Celui-ci a d'ailleurs déjà commencé au CRP-Santé. «Nous avons calculé l'impact de nouveaux biomarqueurs sur la façon de traiter les patients atteints de cancer du poumon», explique Guy Berchem du laboratoire d'hémato-oncologie. Les biomarqueurs sont des indicateurs d'une protéine par exemple, à l'image des éléments permettant de déceler du cholestérol lors d'une prise de sang. La détection d'une protéine particulière dans la tumeur peut permettre à terme d'identifier la meilleure thérapie pour chaque individu.
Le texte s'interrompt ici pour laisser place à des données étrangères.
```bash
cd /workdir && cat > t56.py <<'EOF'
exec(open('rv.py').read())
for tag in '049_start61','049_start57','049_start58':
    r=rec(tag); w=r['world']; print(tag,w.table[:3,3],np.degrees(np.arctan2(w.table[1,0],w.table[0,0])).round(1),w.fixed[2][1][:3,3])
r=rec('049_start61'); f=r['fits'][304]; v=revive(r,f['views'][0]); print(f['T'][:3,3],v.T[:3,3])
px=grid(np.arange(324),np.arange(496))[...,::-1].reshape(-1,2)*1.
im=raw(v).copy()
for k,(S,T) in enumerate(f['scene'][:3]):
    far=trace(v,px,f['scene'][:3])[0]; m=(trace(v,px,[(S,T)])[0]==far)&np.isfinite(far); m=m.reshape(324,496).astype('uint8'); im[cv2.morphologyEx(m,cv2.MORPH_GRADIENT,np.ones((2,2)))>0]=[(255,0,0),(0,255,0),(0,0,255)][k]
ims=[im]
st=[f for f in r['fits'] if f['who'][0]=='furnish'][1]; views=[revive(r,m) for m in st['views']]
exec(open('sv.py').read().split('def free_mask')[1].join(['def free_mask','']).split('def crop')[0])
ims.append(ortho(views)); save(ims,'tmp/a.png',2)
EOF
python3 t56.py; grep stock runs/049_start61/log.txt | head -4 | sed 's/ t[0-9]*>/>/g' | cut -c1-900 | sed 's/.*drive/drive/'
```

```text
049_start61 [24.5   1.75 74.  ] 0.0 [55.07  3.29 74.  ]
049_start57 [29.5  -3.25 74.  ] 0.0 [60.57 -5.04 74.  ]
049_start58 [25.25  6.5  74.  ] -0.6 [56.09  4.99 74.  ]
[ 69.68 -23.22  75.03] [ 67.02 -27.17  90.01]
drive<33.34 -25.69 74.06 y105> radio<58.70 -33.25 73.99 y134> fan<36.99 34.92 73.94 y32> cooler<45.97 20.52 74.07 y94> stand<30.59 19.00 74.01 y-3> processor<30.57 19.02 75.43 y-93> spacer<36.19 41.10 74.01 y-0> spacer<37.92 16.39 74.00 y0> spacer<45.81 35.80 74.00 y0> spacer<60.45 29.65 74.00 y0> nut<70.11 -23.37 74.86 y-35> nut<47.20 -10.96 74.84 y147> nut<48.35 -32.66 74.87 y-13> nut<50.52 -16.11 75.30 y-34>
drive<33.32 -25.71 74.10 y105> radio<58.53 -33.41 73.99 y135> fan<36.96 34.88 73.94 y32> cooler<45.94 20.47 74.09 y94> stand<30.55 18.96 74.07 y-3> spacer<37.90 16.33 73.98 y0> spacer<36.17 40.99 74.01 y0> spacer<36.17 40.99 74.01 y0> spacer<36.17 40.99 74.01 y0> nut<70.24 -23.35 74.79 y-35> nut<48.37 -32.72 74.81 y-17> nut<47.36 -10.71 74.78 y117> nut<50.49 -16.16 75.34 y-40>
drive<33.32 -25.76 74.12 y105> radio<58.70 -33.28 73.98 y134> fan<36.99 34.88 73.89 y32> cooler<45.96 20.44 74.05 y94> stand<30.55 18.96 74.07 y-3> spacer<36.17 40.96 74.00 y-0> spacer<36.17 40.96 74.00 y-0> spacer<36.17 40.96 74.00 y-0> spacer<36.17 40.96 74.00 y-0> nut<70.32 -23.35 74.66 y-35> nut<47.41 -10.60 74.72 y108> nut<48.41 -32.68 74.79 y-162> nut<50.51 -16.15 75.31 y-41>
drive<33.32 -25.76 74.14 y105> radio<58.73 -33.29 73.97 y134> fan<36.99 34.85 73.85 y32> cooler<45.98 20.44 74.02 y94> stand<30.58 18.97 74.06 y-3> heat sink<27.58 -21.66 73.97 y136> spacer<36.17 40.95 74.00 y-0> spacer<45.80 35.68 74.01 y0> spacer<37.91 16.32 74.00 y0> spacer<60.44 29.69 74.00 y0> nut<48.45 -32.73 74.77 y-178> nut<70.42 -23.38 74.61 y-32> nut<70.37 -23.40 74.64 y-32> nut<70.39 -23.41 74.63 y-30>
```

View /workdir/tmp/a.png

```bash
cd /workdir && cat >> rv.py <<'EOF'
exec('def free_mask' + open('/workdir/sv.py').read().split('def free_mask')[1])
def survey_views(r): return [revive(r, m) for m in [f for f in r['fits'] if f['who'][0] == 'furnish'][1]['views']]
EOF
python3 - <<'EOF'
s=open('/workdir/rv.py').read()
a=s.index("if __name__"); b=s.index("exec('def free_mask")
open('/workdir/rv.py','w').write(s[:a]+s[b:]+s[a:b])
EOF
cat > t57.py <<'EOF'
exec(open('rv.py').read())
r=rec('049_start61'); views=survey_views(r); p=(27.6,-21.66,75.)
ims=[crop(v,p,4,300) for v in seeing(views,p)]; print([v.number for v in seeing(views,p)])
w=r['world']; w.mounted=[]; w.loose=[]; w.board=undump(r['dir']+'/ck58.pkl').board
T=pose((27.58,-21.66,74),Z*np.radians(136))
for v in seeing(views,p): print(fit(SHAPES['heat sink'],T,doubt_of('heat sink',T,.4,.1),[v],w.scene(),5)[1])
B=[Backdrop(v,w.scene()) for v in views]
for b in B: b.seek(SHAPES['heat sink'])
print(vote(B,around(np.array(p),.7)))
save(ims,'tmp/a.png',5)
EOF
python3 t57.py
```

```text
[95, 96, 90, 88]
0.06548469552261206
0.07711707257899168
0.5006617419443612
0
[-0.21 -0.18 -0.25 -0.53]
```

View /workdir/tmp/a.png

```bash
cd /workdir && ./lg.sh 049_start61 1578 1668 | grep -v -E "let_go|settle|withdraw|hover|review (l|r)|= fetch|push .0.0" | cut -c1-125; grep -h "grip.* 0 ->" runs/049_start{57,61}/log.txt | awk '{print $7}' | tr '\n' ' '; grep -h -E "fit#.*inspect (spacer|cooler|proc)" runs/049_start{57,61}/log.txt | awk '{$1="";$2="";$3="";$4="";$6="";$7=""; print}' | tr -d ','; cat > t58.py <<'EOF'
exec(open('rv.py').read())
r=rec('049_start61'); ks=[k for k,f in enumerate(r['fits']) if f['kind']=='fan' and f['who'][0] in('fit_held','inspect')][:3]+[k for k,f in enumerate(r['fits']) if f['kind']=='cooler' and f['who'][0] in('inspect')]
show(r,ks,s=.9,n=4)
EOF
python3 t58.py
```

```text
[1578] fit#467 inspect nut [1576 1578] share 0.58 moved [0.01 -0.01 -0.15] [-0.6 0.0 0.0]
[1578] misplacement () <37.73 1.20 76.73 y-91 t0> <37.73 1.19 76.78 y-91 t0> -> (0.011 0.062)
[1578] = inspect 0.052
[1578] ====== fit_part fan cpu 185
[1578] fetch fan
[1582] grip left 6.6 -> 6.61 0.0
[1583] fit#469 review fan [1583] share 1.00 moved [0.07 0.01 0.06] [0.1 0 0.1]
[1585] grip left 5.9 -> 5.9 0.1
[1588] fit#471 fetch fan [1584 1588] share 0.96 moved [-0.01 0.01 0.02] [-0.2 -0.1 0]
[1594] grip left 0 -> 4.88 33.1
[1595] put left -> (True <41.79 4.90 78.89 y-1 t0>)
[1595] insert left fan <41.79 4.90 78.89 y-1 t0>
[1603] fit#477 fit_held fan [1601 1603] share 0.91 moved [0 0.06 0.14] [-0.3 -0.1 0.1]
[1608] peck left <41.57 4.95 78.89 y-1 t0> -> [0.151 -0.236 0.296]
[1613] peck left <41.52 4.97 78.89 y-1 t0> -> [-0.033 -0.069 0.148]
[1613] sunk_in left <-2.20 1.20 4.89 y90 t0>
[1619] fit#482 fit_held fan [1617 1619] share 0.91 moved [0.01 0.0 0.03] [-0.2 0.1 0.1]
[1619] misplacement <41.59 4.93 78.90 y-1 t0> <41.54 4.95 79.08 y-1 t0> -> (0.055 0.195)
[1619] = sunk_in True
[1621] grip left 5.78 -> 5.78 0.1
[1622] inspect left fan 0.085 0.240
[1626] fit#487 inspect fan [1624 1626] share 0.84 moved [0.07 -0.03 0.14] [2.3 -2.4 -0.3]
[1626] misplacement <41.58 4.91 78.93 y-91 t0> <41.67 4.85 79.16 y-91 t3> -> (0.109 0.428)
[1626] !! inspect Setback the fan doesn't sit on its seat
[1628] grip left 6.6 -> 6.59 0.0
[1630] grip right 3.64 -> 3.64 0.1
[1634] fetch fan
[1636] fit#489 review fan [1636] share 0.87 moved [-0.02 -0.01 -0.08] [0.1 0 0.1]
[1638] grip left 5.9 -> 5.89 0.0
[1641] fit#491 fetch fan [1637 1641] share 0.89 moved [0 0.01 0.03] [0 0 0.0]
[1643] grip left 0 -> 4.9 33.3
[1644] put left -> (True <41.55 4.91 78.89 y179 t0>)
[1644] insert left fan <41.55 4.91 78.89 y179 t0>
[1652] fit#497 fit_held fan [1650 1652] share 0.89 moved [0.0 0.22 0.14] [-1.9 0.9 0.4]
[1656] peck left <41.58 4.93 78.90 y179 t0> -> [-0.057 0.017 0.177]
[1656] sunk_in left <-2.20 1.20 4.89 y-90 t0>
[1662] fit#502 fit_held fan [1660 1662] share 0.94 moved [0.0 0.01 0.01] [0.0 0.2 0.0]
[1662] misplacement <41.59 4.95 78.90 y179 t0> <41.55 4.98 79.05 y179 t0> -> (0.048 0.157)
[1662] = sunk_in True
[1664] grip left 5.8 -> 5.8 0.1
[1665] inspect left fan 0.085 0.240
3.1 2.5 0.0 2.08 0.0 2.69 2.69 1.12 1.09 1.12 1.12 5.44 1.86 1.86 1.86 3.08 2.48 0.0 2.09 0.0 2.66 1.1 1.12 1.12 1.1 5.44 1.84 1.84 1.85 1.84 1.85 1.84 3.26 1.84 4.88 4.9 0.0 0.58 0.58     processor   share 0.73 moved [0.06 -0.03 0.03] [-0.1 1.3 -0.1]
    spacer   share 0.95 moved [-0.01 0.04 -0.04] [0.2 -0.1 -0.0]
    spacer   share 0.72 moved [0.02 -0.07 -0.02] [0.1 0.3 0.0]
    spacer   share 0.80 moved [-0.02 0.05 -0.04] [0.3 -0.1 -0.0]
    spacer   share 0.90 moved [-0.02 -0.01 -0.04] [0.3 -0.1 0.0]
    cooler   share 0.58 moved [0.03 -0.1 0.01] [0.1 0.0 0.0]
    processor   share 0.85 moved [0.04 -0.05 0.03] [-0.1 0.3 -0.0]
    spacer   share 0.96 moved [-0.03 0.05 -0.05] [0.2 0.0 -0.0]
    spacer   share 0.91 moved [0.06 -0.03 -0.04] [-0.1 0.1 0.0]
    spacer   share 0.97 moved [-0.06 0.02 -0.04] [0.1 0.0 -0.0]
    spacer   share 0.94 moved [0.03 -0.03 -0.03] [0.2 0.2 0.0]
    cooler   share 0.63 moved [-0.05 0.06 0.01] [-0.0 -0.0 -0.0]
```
Cette trilogie de projets bénéficie de partenaires américains prestigieux comme l'ISB de Seattle, fondé par Leroy Hood, biologiste mondialement reconnu pour avoir notamment conçu un séquenceur et générateur de protéines ADN. Ou encore T-Gen qui utilise les découvertes génomiques pour améliorer le diagnostic et le traitement de maladies. Ces bonnes fées américaines guident donc les Luxembourgeois dans la réalisation de ces projets. Leroy Hood se dit «impressionnépar l'efficacité, l'engagement, la capacité de décision» du Grand-Duché. «Une combinaison comme celle-là n'existe nulle part ailleurs dans le monde, et elle suscite beaucoup d'envie.»

L'avenir de l'économie luxembourgeoise

Le Luxembourg, qui a prévu d'octroyer 140 millions d'euros sur cinq ans à ce projet intégré, attend en effet des retombées sur la santé, mais pas seulement. «Nous ne créons pas une infrastructure, nous voulons développer un savoir-faire», insiste Jeannot Krecké. Objectif: gagner en renommée (et doper le PIB) dans un secteur éloigné de la finance, et attirer des chercheurs puisque la biobanque sera ouverte à tous, contrairement à la plupart de celles existantes. «Un fantastique potentiel de développement», conclut Mars Di Bartolomeo.